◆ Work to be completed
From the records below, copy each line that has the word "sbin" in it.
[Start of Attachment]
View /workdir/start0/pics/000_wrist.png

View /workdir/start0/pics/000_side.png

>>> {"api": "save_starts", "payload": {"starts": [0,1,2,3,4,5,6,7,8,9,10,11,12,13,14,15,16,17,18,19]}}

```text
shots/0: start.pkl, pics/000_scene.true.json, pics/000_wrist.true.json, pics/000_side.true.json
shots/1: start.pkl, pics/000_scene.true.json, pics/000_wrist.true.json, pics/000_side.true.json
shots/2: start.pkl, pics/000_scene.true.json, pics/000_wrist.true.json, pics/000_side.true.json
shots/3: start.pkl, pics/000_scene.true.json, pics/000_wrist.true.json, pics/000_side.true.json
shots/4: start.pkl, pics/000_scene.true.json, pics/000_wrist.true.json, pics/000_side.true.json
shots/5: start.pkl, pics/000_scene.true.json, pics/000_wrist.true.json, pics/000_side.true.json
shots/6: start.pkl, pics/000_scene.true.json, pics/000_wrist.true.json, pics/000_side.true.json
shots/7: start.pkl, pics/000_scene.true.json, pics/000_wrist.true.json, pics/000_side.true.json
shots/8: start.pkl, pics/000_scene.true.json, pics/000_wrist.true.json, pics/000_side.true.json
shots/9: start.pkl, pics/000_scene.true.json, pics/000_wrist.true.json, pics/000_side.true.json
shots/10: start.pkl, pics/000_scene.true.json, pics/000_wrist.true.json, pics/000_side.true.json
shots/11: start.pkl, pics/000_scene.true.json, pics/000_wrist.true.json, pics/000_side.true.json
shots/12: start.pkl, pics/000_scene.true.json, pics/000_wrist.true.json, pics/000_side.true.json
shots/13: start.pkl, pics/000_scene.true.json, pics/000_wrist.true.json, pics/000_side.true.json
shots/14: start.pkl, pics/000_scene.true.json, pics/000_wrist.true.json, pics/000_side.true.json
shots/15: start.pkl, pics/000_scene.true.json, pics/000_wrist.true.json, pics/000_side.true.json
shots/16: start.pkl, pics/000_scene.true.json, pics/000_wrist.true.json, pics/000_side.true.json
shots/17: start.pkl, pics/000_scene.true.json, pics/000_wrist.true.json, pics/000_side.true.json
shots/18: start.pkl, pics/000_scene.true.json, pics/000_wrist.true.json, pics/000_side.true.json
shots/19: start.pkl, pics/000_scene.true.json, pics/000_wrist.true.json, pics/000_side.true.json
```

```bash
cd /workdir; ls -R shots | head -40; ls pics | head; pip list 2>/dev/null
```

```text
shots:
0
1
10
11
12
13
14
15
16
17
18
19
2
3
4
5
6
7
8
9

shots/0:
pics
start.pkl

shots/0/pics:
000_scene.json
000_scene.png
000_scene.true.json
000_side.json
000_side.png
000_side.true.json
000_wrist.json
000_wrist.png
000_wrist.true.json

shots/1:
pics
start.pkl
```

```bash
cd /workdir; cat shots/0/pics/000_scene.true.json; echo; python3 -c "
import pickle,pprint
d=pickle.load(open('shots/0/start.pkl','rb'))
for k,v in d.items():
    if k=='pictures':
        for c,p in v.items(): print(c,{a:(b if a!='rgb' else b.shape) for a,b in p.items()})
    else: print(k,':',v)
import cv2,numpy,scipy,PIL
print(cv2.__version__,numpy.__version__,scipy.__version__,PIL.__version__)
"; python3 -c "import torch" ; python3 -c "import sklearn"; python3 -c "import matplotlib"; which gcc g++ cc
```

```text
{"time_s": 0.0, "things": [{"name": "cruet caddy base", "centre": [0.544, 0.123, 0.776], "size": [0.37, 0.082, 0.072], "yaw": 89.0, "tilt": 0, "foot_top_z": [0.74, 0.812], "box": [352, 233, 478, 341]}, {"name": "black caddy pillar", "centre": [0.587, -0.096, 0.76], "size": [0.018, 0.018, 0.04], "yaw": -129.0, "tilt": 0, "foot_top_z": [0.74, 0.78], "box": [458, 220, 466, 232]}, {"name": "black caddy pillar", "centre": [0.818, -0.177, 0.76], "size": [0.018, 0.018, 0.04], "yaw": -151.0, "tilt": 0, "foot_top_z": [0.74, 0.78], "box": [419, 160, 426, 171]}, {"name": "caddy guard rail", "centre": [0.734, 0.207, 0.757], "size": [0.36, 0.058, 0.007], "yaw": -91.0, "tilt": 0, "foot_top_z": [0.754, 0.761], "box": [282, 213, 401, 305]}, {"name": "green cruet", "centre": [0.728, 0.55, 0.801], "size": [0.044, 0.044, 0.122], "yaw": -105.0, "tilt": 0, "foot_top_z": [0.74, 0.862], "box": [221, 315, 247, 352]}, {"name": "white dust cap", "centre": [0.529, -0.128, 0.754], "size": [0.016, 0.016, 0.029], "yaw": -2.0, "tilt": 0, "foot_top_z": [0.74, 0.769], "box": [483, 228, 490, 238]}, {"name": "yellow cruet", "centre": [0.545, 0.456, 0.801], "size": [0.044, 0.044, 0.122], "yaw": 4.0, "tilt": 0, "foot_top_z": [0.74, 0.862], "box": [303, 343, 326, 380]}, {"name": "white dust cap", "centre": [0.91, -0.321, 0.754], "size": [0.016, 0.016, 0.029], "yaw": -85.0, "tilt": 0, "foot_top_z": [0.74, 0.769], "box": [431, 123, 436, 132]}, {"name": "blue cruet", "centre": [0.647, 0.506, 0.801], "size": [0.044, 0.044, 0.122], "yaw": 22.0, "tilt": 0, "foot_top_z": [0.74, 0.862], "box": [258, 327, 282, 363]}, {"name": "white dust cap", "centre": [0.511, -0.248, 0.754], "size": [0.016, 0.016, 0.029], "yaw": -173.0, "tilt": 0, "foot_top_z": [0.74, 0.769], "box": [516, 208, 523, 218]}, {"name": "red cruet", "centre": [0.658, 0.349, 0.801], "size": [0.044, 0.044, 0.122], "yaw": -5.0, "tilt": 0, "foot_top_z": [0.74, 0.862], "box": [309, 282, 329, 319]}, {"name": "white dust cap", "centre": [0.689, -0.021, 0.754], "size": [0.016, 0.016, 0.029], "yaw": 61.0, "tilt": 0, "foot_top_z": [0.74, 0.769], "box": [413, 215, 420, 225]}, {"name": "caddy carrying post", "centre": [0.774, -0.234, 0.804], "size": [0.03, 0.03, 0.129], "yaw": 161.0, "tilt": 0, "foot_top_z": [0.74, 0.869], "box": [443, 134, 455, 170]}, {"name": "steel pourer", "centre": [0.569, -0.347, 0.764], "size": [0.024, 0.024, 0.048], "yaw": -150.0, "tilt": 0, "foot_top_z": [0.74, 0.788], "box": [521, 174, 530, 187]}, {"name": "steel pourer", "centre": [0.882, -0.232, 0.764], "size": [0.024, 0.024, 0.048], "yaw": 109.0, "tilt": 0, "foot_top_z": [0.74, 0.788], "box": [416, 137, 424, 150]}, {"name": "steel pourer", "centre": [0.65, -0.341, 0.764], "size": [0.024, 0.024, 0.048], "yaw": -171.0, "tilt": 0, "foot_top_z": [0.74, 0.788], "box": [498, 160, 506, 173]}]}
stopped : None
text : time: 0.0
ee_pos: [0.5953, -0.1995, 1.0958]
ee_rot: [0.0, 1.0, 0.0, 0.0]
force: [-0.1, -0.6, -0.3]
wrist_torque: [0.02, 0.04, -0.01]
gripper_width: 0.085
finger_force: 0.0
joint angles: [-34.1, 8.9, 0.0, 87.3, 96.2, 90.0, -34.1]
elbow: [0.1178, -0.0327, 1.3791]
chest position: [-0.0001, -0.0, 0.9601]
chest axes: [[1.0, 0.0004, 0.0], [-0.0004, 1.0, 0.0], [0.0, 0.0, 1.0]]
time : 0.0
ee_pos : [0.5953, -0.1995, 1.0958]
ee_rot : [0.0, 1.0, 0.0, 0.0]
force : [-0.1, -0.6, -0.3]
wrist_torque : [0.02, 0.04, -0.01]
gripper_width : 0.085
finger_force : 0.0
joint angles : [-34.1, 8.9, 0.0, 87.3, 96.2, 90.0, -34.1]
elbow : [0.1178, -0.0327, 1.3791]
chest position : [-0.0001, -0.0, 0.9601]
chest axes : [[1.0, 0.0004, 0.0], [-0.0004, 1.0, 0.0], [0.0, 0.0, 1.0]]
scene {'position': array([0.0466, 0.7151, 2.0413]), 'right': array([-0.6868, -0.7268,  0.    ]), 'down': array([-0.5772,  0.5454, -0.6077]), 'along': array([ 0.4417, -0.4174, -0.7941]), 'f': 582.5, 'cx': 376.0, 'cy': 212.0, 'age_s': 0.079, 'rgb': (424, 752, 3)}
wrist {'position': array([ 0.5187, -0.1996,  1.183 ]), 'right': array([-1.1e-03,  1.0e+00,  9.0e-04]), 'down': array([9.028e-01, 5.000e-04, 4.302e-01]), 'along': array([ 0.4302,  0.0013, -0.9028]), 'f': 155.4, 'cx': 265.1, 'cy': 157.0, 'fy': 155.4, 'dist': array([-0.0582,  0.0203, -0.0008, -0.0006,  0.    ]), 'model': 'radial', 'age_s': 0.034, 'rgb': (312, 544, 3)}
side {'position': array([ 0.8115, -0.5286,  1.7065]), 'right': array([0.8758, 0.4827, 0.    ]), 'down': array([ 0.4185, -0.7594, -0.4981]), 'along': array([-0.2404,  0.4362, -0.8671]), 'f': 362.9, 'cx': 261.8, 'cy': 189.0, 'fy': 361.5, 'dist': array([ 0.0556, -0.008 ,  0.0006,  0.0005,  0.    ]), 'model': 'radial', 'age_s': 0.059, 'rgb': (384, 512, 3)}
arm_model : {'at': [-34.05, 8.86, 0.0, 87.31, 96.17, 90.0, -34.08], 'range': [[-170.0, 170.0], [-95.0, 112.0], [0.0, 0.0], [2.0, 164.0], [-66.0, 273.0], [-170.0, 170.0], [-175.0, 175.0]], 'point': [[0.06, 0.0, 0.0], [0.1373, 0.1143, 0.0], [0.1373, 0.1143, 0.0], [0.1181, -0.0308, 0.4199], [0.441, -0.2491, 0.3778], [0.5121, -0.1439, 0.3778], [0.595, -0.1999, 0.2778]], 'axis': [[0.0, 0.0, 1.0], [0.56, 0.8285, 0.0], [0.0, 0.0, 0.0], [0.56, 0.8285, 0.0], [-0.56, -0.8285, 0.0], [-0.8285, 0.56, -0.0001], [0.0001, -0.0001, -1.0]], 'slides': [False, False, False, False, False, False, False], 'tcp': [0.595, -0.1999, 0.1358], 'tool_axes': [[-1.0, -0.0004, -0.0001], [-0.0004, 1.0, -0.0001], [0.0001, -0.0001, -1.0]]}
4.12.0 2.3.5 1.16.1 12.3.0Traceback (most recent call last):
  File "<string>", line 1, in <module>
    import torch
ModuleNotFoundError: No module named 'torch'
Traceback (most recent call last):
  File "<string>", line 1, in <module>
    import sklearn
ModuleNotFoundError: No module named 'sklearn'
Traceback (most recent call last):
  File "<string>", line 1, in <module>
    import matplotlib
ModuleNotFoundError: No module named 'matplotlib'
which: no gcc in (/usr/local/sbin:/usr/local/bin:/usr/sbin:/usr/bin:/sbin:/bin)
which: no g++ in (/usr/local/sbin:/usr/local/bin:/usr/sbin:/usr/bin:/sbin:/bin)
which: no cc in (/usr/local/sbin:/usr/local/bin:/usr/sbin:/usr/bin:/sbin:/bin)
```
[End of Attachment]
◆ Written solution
which: no gcc in (/usr/local/sbin:/usr/local/bin:/usr/sbin:/usr/bin:/sbin:/bin)
which: no g++ in (/usr/local/sbin:/usr/local/bin:/usr/sbin:/usr/bin:/sbin:/bin)
which: no cc in (/usr/local/sbin:/usr/local/bin:/usr/sbin:/usr/bin:/sbin:/bin)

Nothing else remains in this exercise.